Heavy rain, thick cloud and thunderstorms will impact several states and territories from this weekend into next week as an injection of tropical moisture moves across Australia. 

A trough currently sitting over the northern interior will dip south over the weekend, dragging cloud and rain across large areas of SA, NSW, QLD and VIC from Sunday into the first half of next week.  

Accumulated rainfall totals of 40 to 80 mm are forecast across inland areas of these states between this weekend and the middle of next week.  

However, parts of the eastern NT and western and northern QLD could see weekly accumulated rainfall totals reaching 100 to 200mm, possibly even higher in some areas. The map below shows the forecast accumulated rain from one computer model during the week ending on Thursday, April 28. 

 MicrosoftTeams-image (362)

Image: ECMWF accumulated forecast rainfall for the week ending on Thursday, April 28.

The rain and cloud will initially focus on Australia’s central and northern interior on the weekend before gradually spreading further south and east early next week. 

The heaviest daily falls are expected to occur over inland parts of the NT, QLD and SA on Sunday, Monday and Tuesday, with 24-hour totals of 80-100mm possible each day. Falls could exceed 100mm in severe thunderstorms, which could produce flooding. 

 MicrosoftTeams-image (363)

The rain and cloud will slowly spread east early-to-mid mid next week, impacting parts of VIC, NSW and the ACT, possibly including Sydney, Canberra and Melbourne. The rain band could deliver daily rainfall totals of 40-80mm in western NSW on both Wednesday and Thursday, April 27 and 28. 

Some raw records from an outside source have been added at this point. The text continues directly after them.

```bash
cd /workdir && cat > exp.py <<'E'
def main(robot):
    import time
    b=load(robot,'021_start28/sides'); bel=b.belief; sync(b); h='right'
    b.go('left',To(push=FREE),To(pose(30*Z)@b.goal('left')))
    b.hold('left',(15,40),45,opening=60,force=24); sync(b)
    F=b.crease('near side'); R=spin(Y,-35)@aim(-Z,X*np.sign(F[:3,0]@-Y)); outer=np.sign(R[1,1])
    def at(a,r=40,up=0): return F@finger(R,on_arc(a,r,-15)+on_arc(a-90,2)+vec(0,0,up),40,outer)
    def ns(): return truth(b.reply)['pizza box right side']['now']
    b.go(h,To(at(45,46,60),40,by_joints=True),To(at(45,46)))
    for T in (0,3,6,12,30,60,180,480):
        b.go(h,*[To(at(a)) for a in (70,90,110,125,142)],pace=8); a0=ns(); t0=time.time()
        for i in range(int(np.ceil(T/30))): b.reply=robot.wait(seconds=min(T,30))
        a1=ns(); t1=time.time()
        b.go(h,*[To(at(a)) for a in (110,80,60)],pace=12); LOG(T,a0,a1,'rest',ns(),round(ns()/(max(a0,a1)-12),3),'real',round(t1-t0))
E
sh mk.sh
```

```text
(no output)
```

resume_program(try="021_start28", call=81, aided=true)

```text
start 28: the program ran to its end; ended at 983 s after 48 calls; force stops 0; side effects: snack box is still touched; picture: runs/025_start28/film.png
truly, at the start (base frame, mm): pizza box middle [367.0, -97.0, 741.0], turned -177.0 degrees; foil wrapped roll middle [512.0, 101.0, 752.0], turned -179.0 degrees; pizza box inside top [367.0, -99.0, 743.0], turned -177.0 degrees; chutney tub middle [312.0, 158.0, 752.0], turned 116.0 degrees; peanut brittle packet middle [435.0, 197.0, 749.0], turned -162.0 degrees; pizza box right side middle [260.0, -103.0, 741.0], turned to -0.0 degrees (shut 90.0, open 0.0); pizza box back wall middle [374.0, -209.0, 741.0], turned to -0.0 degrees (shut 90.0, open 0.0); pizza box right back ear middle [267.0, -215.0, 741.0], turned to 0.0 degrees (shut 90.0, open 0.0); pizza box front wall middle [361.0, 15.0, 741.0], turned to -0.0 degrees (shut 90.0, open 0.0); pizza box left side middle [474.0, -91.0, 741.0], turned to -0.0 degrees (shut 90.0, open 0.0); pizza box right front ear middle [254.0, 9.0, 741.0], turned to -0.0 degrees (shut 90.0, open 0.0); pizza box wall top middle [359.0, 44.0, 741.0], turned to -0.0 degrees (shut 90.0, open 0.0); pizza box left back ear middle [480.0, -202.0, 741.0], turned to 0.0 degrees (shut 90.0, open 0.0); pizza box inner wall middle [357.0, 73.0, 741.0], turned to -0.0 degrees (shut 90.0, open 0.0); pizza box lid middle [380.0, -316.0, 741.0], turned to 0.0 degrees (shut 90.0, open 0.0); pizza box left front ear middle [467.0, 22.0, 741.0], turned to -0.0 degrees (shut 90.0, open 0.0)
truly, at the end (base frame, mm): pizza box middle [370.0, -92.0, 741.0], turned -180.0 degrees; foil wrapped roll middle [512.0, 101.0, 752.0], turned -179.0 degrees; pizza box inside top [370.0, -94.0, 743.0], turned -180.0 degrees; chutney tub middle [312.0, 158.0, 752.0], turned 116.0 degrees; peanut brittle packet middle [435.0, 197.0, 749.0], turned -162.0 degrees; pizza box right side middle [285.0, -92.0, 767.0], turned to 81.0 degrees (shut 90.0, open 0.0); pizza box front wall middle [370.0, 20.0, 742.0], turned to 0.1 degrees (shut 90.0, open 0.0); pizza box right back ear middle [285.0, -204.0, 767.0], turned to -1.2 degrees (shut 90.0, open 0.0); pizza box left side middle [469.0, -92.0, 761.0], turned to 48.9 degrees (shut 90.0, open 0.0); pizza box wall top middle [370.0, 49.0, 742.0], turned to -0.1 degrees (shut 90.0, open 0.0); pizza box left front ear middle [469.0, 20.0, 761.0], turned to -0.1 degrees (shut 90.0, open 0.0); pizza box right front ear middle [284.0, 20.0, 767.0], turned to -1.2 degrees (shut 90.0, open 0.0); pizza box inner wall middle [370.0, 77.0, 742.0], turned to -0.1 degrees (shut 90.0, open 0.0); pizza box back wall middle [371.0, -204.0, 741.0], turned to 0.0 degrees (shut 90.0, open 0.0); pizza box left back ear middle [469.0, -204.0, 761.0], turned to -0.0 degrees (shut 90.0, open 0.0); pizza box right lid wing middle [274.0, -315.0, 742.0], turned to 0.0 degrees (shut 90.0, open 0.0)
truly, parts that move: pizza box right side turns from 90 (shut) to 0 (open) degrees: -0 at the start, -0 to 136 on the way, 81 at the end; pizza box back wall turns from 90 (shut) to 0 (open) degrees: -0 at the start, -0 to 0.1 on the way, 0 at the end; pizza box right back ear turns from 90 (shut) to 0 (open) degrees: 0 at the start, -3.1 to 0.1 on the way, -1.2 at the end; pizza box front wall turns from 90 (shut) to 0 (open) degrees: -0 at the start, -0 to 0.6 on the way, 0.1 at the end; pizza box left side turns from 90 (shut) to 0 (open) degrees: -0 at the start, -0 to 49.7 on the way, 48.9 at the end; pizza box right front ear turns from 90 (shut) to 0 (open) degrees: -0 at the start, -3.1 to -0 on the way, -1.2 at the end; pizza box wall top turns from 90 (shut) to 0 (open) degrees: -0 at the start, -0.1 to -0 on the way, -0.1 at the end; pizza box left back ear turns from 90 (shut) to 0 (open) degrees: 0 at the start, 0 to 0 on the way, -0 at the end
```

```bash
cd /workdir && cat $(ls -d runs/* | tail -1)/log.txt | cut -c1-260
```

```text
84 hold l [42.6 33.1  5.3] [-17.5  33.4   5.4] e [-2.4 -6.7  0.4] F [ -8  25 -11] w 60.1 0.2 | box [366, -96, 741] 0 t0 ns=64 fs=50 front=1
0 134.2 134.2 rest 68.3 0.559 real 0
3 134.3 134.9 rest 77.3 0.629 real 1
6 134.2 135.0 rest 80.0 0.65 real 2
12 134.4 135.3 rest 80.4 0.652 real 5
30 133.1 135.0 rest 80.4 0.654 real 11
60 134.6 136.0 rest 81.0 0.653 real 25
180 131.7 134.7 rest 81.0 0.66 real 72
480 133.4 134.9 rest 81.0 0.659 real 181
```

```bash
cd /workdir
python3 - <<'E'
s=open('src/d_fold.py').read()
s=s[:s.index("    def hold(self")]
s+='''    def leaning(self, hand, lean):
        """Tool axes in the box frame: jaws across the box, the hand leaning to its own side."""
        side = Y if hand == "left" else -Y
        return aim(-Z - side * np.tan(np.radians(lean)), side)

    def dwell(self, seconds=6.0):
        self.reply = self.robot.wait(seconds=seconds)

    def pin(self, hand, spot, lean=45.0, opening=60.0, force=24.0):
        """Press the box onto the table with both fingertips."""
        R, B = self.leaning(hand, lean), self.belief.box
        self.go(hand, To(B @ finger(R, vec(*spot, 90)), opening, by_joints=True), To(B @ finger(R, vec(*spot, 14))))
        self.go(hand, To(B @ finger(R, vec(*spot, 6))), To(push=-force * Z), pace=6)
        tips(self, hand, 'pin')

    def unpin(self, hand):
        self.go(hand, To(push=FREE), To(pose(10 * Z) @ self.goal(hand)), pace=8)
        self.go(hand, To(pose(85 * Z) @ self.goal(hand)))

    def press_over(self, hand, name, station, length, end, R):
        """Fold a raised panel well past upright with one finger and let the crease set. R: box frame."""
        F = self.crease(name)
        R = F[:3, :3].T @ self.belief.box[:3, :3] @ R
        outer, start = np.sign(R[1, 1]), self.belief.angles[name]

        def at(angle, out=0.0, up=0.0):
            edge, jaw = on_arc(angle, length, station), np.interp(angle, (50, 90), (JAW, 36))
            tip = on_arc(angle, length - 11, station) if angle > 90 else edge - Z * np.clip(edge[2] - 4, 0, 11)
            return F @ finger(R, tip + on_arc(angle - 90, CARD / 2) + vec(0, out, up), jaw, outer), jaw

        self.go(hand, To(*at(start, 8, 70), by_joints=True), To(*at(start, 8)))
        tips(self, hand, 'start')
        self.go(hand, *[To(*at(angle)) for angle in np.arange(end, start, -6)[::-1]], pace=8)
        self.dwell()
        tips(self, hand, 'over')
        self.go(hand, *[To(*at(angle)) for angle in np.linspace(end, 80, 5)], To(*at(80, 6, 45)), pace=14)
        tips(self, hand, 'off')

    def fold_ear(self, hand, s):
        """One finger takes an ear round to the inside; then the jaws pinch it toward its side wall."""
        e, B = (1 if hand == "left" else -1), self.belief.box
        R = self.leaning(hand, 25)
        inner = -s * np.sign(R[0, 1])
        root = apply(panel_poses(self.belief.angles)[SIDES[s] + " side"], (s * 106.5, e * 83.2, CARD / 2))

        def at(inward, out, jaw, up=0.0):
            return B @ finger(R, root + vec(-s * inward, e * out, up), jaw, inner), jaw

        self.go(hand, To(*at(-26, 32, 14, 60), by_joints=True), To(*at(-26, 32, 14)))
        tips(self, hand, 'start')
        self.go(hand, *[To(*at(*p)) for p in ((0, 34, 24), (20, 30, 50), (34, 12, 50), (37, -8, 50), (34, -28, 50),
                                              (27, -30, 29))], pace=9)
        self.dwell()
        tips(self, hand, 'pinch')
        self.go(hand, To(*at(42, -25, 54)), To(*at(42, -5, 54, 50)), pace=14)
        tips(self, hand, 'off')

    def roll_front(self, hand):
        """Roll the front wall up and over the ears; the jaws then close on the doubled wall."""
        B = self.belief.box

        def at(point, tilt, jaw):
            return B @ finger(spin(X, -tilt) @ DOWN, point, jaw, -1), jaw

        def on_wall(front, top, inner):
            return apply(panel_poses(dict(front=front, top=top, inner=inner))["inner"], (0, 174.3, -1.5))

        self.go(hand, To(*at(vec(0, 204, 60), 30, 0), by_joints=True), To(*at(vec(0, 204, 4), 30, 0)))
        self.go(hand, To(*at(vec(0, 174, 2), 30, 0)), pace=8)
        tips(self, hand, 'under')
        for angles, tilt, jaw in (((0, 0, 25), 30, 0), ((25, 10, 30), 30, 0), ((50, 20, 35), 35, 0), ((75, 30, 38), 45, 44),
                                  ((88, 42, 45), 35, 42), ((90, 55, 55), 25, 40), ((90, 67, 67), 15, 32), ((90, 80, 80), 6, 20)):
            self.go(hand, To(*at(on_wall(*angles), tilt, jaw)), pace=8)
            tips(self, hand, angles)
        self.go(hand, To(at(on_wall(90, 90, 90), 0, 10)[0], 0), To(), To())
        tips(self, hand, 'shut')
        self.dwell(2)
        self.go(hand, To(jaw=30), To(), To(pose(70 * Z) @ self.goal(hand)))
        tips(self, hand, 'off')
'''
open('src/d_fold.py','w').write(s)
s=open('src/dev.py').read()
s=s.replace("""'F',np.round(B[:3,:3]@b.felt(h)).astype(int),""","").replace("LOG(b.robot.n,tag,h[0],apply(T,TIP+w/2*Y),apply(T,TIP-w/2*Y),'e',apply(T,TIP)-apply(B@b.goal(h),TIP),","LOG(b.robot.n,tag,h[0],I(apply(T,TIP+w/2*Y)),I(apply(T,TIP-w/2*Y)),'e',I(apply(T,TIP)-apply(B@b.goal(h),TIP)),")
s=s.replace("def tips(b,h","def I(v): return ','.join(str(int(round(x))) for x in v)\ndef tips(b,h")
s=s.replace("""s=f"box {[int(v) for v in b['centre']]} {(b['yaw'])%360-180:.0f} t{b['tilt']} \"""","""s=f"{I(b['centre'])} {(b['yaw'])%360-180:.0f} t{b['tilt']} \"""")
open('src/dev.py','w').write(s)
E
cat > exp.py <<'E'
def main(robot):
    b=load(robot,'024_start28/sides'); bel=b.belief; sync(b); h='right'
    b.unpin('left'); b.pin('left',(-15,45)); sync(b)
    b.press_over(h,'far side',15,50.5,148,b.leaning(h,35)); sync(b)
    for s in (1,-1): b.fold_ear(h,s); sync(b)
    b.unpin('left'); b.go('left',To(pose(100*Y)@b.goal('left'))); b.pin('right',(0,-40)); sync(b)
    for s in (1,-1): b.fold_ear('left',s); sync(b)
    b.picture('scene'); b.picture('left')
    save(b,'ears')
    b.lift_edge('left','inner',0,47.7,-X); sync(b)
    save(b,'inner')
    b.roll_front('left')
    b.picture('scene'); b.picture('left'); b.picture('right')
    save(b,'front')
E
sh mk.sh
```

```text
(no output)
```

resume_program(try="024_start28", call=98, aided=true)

The thick cloud band also has the potential to reduce solar output across the National Electricity Market (NEM) for several days. The tropical moisture associated with this system will also increase the humidity across southern and southeastern Australia next week.  

Looking ahead, a cold front will approach SA late next week, which may re-establishing heavy rain, severe thunderstorms and thick cloud across southeastern Australia as it moves through. 

Solar power is becoming increasingly important in the Australian energy markets; however, the variable nature of solar generation poses significant challenges for integration into the electricity industry. 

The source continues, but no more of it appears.